Sebelum 2012, Erek-erek bak neraka. Ini tanjakan paling tinggi di kaki Gunung Ijen, yakni 30 meter dengan kemiringan 70 derajat. Kelokannya tajam seperti huruf S. Hanya kendaraan off-road yang mampu melalui tanjakan ini dengan mulus. "Kalau sepeda motor, harus didorong sampai tiga kilometer," kata Supriyantoro, 49 tahun, Selasa pekan lalu.
Saat ini tanjakan Erek-erek memang masih berkelok, tapi sudah jauh lebih ramah. Ketinggian dan kemiringannya dipangkas.

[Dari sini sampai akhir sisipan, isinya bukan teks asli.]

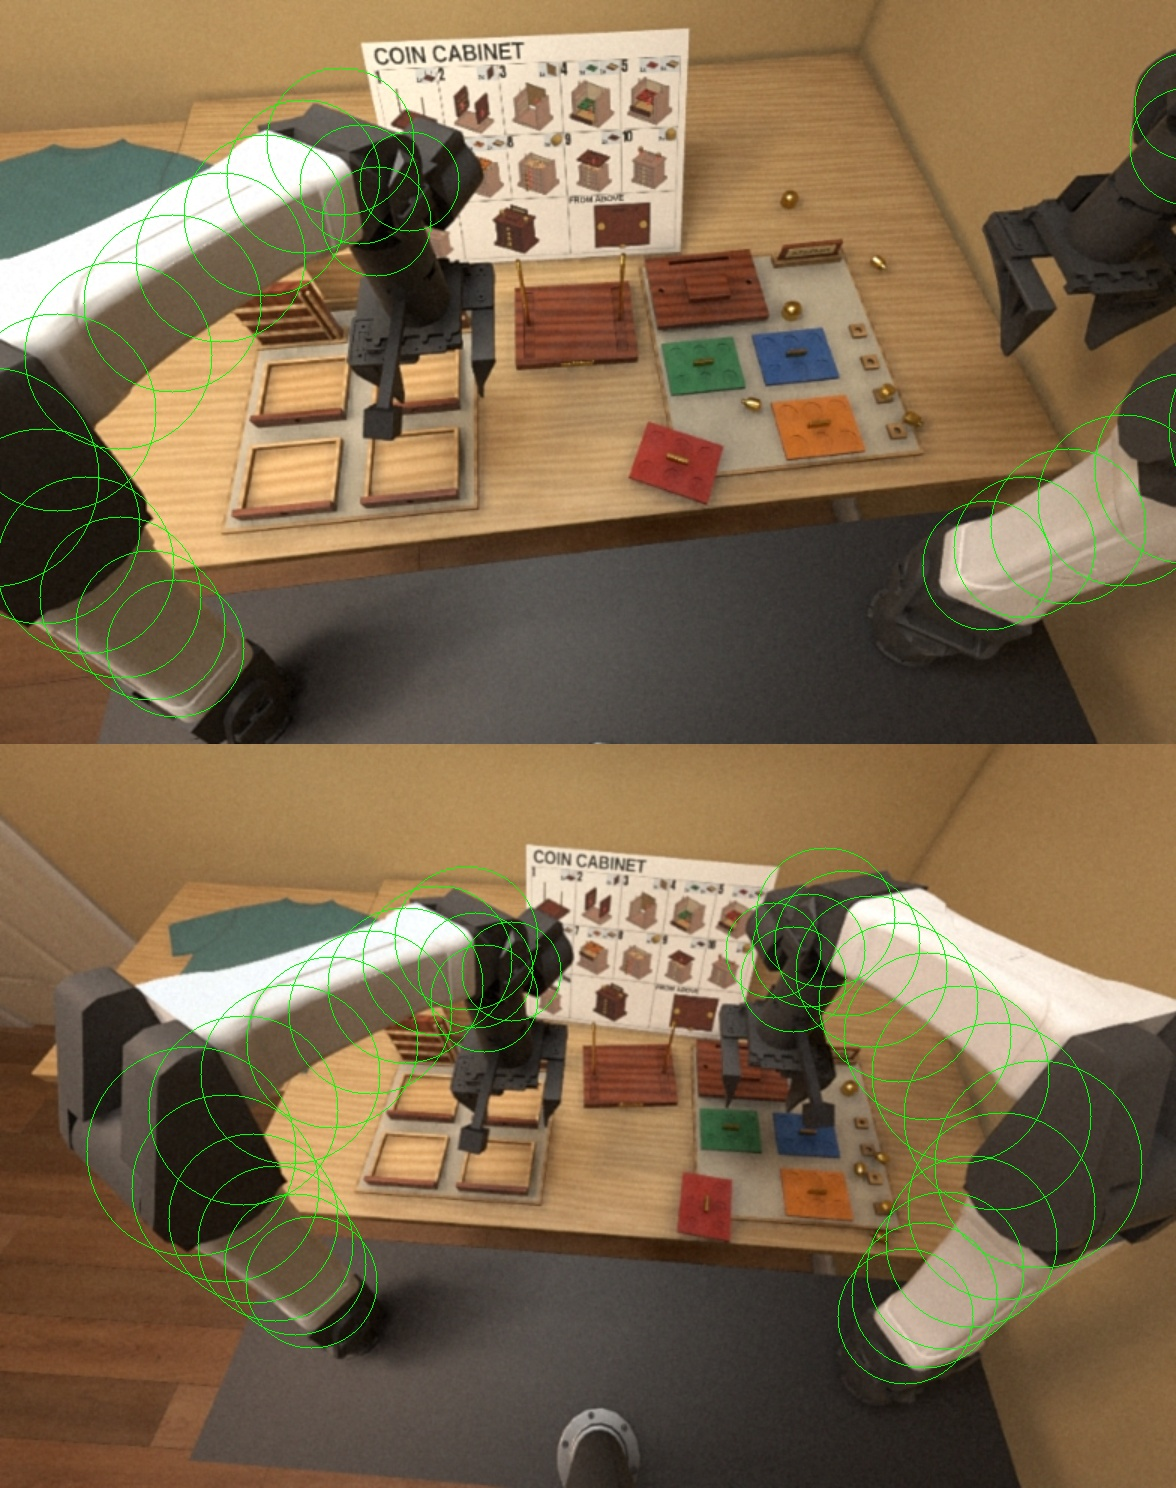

Walhasil, kini Supri dan Jumhar hanya perlu dua jam ke tempat kerja, dari sebelumnya tiga jam.
Berkurangnya "kebrutalan" tanjakan Erek-erek tak lepas dari campur tangan pemerintah Banyuwangi. Dengan anggaran Rp 7 miliar, pada 2012 mereka menurunkan ketinggian tanjakan menjadi 15 meter, sedangkan kemiringannya dikurangi sehingga tinggal 15 derajat. Bukan hanya itu, kiri-kanan tebing juga diperkuat, plus jalannya diaspal mulus. Sekarang tak hanya mobil biasa yang melintas, sepeda motor, bahkan sepeda, bisa melampaui jalur ini.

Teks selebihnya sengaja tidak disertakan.